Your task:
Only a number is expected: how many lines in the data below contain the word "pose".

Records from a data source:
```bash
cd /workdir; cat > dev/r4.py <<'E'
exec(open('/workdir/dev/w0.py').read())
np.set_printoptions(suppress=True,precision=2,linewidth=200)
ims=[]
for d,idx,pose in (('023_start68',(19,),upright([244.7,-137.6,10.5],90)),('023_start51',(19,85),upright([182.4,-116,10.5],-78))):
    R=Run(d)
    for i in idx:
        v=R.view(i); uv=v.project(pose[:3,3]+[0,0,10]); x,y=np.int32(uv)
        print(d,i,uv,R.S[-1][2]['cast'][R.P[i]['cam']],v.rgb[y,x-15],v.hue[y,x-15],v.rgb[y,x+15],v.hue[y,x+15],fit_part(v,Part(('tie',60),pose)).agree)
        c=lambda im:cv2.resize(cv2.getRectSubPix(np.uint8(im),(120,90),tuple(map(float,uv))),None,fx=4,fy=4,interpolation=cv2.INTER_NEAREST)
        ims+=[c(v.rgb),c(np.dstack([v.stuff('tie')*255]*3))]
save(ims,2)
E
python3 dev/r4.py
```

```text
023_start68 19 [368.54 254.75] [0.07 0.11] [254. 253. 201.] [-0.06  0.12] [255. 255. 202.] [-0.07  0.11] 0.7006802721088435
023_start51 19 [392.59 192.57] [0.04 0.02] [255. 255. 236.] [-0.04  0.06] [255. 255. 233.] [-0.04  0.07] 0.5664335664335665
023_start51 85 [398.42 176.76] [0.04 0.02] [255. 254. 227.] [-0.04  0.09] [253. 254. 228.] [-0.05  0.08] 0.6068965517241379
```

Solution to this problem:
3